マリーナからの出し入れが難しい。それが高いハードルでした。それもやがては解決する。デッキ上を見ても、電動ウィンチとか、電動ファーラーとか、まだ一般的とは言い難いのですが、それも近くなってきています。

技術開発は、我々に便利をもたらし、操作を容易にしてくれます。ただ、忘れてならないのは、あくまでヨットですから、便利では無く、楽しさ、面白さを味わうという事です。便利は良い。でも、面白くなくてはヨットはつまらない。

機械で一発で解決する事を、工夫してマニュアルでやる。そういう面白さもある。また一方で、便利になればなるほど、腕は鈍るという事実も出てきます。誰もが、簡単に操作ができるようになるというのは良い事でありますが、ヨットは、あれこれ考えたり、工夫したり、そういうところに面白さを見つける事もあります。という事で、極端に走らず、ほどほどのバランスも必要かと思います。

初心者には、便利から入って、敷居を低くして、ベテランになるに従って、マニュアルを楽しむというやり方もあるかもしれません。まあ、一旦便利を味わうと、そこから抜け出れない麻薬的魅力もありますが。

でも、ひとつ言える事は、操作が便利になればなる程、操作以外に面白さを見つけなければなりませんが、操作自体を楽しむと、それだけでもヨットは面白いという事にもなります。

さて、ショートハンドにおける電動ウィンチは有効ですが、もっと言うなら、将来、ウィンチを使わなくて良いシート操作というのを望みたいですね。マストからコクピットにリードされるハリヤードやシート類を、途中で何らかの装置か工夫があって、シートを片手で引いて充分に引けるぐらい力が軽減される。ウィンチなんか必要ないというようなものです。セールを上げるのは兎も角、シート操作が
ウィンチ不要になればと思います。

そういうのが出来ると便利だし、操作もしますから、しかも自分の手でダイレクトに感じますから、面白さもある。しかも、パッとできる。瞬時に反応できます。これは面白いかと思います。舵を持って、片手で全部できたら、手元に全部リードしておけたら、これは面白い。風の具合や舵操作の具合や、いろんな状況に応じて、目の前のシートを片手で操作できるのですから、面白く無いはずはない。いつか、そういう事にならないかな〜と思います。

多分、いつかはそうなるでしょう。
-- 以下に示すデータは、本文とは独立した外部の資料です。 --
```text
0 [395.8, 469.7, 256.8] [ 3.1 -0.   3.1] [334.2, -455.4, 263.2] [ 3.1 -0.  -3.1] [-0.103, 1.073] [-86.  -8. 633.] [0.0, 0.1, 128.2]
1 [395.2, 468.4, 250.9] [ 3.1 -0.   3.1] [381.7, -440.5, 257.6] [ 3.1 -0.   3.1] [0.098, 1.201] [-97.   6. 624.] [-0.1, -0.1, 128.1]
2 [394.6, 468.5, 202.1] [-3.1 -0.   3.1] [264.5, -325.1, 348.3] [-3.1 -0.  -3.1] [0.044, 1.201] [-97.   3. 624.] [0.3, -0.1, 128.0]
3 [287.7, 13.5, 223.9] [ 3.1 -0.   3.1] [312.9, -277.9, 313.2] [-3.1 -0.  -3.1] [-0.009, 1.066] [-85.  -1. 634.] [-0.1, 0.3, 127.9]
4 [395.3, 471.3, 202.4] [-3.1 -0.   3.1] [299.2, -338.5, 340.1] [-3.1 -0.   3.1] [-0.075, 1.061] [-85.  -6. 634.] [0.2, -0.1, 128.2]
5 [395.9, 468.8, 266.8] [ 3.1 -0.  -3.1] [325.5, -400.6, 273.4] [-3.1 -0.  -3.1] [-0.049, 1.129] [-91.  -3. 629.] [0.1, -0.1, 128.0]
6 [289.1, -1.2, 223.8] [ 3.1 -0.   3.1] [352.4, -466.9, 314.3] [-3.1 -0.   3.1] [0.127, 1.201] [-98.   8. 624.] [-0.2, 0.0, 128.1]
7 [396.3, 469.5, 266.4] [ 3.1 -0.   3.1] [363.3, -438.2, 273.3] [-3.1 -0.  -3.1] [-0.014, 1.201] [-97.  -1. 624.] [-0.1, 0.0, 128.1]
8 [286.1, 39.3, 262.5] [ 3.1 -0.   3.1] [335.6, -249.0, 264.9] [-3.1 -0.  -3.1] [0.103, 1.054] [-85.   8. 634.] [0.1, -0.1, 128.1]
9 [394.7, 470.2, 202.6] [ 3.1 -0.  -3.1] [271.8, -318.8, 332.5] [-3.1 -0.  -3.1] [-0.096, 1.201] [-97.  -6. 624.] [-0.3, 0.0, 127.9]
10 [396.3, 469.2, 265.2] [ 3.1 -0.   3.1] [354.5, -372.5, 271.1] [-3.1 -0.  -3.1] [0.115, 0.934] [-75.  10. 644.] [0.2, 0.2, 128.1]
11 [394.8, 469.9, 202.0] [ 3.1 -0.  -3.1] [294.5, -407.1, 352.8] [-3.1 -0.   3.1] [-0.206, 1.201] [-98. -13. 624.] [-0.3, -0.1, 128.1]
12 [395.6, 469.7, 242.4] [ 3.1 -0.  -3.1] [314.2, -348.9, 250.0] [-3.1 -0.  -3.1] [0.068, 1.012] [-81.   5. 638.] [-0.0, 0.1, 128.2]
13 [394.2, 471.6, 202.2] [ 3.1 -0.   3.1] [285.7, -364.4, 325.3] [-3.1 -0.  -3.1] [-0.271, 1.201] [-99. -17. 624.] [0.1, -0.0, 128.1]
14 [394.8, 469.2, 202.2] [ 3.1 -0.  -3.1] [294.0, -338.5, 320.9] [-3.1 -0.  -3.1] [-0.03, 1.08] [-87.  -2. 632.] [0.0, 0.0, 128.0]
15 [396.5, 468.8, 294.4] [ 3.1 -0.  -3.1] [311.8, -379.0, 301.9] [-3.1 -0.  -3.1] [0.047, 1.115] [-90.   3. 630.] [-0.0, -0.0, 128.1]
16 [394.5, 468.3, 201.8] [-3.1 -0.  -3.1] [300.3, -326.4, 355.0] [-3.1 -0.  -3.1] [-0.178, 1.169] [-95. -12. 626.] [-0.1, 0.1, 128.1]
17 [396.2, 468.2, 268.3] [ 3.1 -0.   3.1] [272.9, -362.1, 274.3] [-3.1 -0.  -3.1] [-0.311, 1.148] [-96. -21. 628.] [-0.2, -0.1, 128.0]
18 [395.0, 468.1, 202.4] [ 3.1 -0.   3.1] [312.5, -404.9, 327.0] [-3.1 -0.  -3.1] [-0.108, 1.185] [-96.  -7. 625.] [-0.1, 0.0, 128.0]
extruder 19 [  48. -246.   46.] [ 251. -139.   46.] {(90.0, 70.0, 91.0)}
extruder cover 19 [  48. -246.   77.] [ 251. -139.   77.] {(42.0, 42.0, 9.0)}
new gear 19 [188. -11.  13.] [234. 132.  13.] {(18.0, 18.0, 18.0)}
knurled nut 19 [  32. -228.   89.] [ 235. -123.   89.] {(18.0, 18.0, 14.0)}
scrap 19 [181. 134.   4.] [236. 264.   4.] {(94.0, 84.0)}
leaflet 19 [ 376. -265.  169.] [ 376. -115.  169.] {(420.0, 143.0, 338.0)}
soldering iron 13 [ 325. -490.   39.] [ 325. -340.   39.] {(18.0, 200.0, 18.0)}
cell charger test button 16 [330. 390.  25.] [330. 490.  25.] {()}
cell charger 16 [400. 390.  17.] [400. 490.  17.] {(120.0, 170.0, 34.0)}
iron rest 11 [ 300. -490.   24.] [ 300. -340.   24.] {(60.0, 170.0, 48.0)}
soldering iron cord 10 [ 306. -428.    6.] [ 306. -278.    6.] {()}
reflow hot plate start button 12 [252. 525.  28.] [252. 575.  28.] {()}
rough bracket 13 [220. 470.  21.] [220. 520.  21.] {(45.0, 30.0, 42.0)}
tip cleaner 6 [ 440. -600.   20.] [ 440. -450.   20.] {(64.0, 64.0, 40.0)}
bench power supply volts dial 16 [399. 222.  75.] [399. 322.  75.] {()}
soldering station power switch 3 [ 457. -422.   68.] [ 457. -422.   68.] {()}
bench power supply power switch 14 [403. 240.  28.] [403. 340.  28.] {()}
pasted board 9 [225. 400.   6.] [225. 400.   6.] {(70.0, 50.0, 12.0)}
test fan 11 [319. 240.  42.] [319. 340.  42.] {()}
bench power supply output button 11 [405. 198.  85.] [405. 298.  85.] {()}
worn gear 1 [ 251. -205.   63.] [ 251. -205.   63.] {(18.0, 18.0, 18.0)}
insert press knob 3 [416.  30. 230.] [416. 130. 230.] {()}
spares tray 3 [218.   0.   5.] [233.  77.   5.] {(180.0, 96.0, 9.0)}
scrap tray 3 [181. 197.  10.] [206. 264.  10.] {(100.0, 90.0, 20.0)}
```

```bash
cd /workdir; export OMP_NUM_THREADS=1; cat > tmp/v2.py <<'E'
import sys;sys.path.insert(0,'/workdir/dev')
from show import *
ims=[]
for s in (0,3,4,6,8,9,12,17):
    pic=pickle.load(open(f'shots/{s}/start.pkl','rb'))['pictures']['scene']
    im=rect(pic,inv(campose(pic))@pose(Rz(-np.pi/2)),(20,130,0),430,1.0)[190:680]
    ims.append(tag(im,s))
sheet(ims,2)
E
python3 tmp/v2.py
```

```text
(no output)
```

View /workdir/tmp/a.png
以前、ウィンチが逆回転したら、リリースする時に良いのにな〜と思っていましたら、そういうのが出来ました。どこかの誰かが同じ事を考えていた。次は、ウィンチ無し? これはどうか? ウィンチメーカーにが打撃になりますからね?

せめて、強風時の風下側のジブシートウィンチ操作は、風上側から楽に操作する方法はないか?
シングルセーリングだと、そう思います。特にリリースしたい時なんか、一旦セルフテーリングから外して、緩めて、またセルフテーリングに巻く。片手ではやりにくい。逆回転ウィンチなら、やり易いですが、さらに発展して、風上側に座ったままできると、もっと良い。

その点、セルフタッキングジブはそれが既にできます。風上からでも、風下からでも操作ができます。でも、一般ジェノアの場合はできません。そういう意味でも、シングルハンドには、セルフタッキングジブが便利です。タックが楽というだけではありません。

どんなヨットでも、シングルか、せめてダブルハンドで操作ができる。そういう前提がほしいかと思います。何人乗せてもゲストはゲスト、クルーとは違いますから。それをオートパイロットを使って、ショートハンドと称するのはちょっとどうかな?

ヨットは基本的にシングル操作を前提にはされていない。でも、ダブルハンドなら何とかなる。本当の意味でシングルハンドを可能にしているのはデイセーラーぐらいしか無いのではないか?動かすだけなら何とかなっても、セーリングを楽しむという前提においては。